With only two weeks in office, President Donald Trump has issued a new executive order targeting Chinese payment apps.
The Tuesday order bars Citizens of the United States or people in the US use nine Chinese payment apps. It continues the White House’s past efforts cut off the US market from Chinese hands apps such as TikTok. Yesterday’s order echoes previous concerns about the Chinese Communist Party’s data collection:
“The ongoing activity of the PRC and the CCP to steal or otherwise obtain data from US individuals makes it clear that the intention is to use bulk data collection to advance China’s economic and national security agenda.”
The targeted apps are AliPay, CamScanner, QQ Wallet, SHAREit, Tencent QQ, VMate, WeChat Pay and WPS Office. The executive order will take effect in 45 days, by which time Trump will already be absent. Given that his earlier order to get ByteDance to divest from TikTok was stopped in court while still in office, there’s not much reason to believe Trump will get his way here.
As of the time of publication, Biden’s transition team had not responded to Cointelegraph’s request for comment as to whether the new administration plans to implement Trump’s order.

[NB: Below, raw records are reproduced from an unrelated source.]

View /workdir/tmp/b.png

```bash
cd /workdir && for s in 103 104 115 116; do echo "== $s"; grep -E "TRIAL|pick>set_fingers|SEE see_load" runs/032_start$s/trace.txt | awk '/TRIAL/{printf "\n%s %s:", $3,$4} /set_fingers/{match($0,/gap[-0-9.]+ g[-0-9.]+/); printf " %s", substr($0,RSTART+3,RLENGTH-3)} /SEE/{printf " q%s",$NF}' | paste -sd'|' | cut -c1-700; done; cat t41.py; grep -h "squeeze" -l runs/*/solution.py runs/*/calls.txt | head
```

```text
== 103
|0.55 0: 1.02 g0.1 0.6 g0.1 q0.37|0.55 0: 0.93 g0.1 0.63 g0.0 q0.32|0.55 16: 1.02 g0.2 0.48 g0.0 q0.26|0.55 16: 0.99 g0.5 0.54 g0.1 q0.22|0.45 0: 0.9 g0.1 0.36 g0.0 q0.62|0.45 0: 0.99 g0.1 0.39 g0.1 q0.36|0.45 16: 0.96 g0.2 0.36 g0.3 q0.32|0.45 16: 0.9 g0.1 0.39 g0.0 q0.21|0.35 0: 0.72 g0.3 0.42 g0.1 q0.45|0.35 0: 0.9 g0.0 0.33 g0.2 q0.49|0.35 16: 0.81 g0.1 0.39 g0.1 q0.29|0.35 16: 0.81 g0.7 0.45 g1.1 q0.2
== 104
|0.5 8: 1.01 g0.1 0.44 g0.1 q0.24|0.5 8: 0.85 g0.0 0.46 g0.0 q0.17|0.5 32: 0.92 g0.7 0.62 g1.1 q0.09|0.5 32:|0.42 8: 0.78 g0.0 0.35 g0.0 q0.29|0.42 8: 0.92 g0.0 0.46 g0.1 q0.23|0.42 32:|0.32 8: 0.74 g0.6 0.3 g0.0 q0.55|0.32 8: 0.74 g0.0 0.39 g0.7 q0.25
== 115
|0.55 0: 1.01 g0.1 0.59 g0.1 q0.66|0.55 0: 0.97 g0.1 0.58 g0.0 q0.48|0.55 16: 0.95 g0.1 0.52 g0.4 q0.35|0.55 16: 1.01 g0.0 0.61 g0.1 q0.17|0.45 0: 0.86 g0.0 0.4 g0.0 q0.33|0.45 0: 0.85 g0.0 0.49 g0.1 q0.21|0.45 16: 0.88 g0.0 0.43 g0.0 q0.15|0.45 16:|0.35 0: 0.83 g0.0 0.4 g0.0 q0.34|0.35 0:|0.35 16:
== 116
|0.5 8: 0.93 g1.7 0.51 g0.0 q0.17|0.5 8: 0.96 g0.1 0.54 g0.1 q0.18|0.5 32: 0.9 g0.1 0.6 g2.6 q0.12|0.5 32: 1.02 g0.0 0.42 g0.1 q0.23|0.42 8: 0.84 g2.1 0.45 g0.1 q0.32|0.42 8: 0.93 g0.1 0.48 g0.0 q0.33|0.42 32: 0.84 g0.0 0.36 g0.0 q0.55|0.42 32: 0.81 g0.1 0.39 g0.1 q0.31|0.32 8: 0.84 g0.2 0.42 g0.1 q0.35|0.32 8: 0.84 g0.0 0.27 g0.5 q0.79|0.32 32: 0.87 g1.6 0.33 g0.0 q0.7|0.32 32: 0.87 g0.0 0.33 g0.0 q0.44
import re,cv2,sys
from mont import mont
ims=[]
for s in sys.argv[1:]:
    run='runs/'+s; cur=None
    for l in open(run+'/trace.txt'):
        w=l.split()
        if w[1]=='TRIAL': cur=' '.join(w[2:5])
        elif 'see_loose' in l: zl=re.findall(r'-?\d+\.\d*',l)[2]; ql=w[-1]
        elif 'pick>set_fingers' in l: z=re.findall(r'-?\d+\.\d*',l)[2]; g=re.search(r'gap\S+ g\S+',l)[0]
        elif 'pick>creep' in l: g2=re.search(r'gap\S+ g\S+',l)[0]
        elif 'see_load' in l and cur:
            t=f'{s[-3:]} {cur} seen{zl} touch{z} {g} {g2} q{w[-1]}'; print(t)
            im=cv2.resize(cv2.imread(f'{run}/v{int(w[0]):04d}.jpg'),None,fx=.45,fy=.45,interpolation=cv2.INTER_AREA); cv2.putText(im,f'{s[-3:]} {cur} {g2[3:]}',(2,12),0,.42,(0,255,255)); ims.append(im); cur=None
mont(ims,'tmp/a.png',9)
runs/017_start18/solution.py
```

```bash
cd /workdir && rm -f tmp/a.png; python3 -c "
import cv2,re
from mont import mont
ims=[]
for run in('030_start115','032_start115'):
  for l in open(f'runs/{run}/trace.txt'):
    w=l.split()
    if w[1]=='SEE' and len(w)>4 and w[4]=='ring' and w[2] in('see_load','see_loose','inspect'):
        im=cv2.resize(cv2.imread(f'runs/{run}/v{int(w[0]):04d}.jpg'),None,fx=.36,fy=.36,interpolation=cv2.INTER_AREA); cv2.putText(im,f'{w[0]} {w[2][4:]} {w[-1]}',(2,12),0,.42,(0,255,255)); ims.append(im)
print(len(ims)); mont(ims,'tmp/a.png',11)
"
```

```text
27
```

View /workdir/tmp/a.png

The focus on payment apps is particularly strong. Recent moves of the US National Security Apparatus have clearly expressed concerns about payment systems in China, particularly a central bank digital currency with a database accessible to the CCP.
Many in crypto and the wider tech industry have warned of a technology cold war between China and the US, including Mark Zuckerberg from Facebook and several leaders of Ripple Labs. While the situation between the two countries is clearly tense, both Facebook and Ripple saw serious investigations from US regulators concerned about their operations when they brought up those arguments, somewhat diminishing the effect of their patriotism.

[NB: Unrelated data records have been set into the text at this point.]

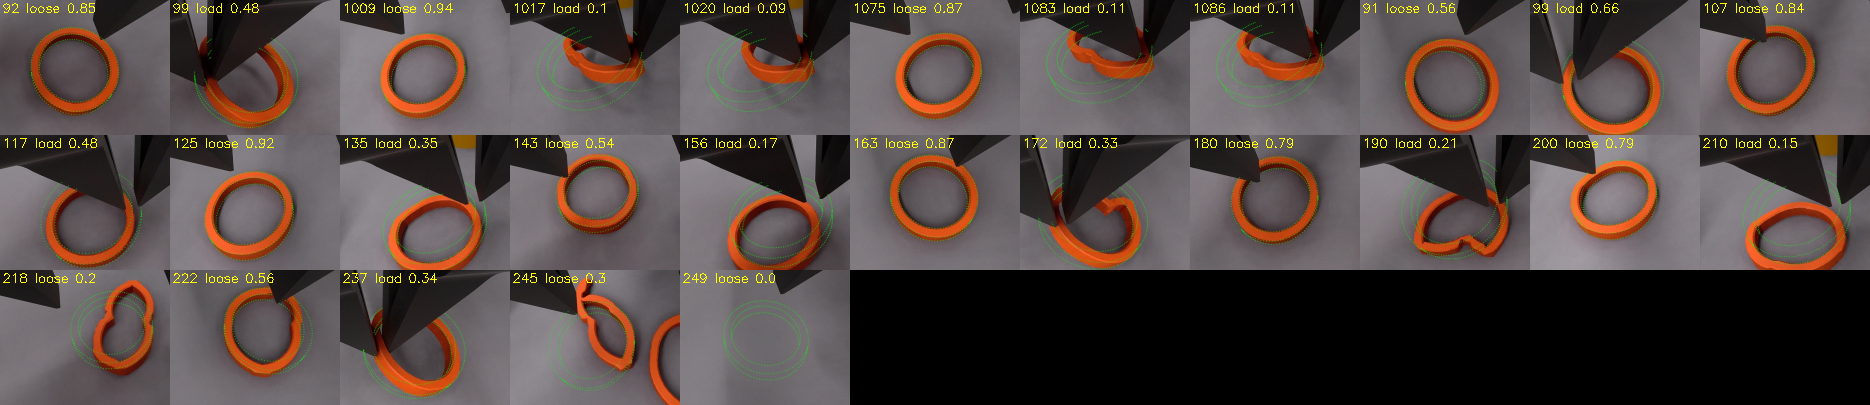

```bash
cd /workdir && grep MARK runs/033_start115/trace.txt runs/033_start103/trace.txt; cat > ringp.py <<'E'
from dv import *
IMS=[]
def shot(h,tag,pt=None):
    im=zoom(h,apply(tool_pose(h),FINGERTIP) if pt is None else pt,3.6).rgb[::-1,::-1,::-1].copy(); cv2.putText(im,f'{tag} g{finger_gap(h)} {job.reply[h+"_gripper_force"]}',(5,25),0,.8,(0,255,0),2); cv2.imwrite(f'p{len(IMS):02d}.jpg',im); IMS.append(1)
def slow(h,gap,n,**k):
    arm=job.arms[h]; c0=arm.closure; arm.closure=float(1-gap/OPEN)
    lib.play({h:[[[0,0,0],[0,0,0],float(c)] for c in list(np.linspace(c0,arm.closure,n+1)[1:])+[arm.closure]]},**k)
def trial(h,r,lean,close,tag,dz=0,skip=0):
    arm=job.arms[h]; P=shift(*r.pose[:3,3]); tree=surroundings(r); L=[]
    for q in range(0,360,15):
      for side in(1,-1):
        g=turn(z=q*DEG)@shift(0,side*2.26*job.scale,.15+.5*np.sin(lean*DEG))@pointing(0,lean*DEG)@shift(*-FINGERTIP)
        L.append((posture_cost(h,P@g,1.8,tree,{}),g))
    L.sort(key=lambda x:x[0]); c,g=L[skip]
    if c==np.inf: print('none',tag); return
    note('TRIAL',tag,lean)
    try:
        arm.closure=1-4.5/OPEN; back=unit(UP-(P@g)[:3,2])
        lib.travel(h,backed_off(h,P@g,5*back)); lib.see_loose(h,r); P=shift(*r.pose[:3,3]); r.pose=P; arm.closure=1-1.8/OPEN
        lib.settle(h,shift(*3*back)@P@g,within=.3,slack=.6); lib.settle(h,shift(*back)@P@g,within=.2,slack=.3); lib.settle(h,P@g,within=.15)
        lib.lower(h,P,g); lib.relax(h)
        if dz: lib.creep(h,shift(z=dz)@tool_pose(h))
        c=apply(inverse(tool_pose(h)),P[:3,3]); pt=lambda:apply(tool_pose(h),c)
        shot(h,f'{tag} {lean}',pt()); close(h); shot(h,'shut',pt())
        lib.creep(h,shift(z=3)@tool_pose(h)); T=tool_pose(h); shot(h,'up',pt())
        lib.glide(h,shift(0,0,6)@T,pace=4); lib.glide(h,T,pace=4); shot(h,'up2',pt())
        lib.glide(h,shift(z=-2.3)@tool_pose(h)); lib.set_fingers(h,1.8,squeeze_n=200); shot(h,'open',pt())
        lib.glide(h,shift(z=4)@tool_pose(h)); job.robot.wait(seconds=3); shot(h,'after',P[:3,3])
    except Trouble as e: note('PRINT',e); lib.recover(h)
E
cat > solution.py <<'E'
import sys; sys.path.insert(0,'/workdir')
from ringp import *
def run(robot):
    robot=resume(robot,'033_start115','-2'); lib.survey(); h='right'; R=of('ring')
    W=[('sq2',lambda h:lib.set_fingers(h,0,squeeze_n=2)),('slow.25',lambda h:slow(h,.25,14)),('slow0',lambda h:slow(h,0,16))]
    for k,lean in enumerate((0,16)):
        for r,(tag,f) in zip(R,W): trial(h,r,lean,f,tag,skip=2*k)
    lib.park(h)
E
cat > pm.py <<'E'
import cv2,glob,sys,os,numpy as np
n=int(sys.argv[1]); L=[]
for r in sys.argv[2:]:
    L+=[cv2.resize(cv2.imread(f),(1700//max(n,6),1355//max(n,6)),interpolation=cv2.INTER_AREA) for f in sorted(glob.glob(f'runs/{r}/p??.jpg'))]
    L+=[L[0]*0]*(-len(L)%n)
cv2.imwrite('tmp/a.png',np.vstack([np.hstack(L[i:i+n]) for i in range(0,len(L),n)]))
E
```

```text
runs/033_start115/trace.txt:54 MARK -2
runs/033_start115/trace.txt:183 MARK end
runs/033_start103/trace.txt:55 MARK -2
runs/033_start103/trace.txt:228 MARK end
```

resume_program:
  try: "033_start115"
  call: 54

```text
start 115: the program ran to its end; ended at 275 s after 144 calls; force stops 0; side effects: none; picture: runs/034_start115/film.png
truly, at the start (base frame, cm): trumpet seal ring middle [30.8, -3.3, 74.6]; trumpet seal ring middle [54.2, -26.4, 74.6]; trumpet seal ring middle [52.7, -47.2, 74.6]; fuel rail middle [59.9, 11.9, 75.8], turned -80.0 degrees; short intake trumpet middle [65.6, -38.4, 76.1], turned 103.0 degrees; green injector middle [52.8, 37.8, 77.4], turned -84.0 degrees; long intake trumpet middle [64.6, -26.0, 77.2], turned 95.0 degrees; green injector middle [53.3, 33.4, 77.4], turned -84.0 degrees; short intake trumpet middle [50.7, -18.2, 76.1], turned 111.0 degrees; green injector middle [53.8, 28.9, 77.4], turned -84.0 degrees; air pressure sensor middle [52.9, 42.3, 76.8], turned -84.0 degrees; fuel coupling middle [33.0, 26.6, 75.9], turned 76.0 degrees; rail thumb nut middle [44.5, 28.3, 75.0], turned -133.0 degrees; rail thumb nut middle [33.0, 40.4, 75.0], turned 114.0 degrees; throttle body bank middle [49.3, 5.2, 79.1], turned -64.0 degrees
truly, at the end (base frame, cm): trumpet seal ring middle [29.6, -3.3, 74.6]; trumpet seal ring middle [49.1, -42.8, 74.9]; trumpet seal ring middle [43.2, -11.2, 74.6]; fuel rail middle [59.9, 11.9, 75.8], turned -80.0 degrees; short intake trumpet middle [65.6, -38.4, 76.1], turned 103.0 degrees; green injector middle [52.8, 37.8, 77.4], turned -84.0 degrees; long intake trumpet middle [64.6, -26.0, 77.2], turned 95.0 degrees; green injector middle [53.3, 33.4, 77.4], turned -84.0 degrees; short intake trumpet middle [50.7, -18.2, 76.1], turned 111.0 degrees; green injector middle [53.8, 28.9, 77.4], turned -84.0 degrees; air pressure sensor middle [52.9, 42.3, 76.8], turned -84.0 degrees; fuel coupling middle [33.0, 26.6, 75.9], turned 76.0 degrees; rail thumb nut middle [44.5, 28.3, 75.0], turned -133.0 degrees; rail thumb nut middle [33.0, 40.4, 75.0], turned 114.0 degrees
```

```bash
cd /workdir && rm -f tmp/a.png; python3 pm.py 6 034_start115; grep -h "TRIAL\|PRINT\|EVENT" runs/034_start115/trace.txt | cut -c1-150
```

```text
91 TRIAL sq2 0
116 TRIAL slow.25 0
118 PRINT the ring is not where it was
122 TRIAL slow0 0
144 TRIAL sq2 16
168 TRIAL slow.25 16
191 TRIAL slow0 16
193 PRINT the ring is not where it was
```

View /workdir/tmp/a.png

While the barriers between the private and public sectors are more obscure, China’s treatment of the private companies targeted by Trump is already pretty bad. Ant Group, Alibaba’s fintech affiliate that owns AliPay, recently came into contact with the Chinese government. Xi Jinping is said to have personally put the restriction against Ant Group’s aborted IPO, since then Alibaba’s stock has fallen and the founder of both, Jack Ma, has disappeared.
Another giant of Chinese technology, Tencent, owns three of the entities targeted by Trump’s order: QQ Wallet, Tencent QQ and WeChat Pay. While Tencent has avoided Ant Group’s high-profile attempts with the CCP, China’s much-anticipated digital currency may be an attempt to muscle in on the company of the country’s impressive fintech sector.